And then, back to the house, glancing at my colorful annuals and perennials on the way to the door.
Thursday evening would be reading circle, and we would be discussing a book I had chosen but read way back in July. I’d started looking at it again (no time to re-read the whole novel) and making some notes, but after the cold, windy, spitting-rain a.m. constitutional, I simply opened at random and began to read. The character on the page is Louis, and, having signed his name already 20 times on letters and papers of business, he is feeling clear-minded and singular, but his singularity in this moment, as always, contains multitudes.

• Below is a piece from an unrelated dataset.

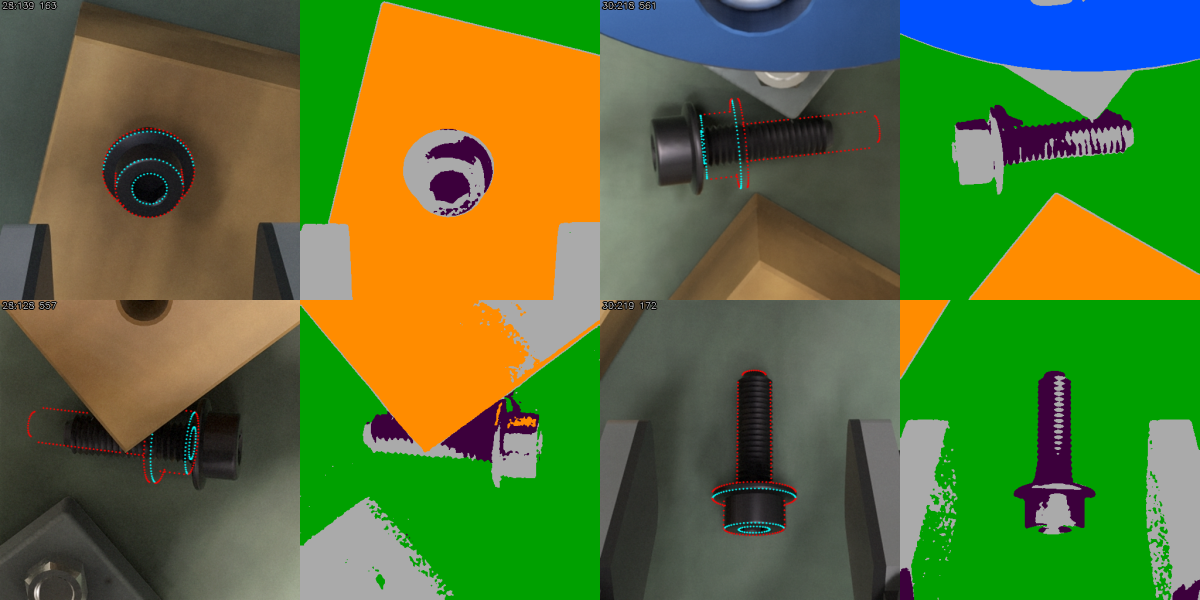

“The sun shines from a clear sky. But twelve o’clock brings neither rain nor sunshine. It is the hour when Miss Johnson brings me my letters in a wire tray. Upon these white sheets I indent my name. The whisper of leaves, water running down gutters, green depths flecked with dahlias or zinnias; I, now a duke, now Plato, companion of Socrates; the tramp of dark men and yellow men migrating east, west, north and south; the eternal procession, women going with attaché cases down the Strand as they went once with pitchers to the Nile; all the furled and close-packed leaves of my many-folded life are now summed in my name; now upright standing in sun or rain, I must drop heavy as a hatchet and cut the oak with my sheer weight; for if I deviate, glancing this way, or that way, I shall fall like show and be wasted.”
- Virginia Woolf, The Waves
A few pages later phrase-maker Bernard meditates on time:
“And time,” said Bernard, “lets fall its drop. The drop that has formed on the roof of the soul falls. On the roof of my mind time, forming, lets fall its drop….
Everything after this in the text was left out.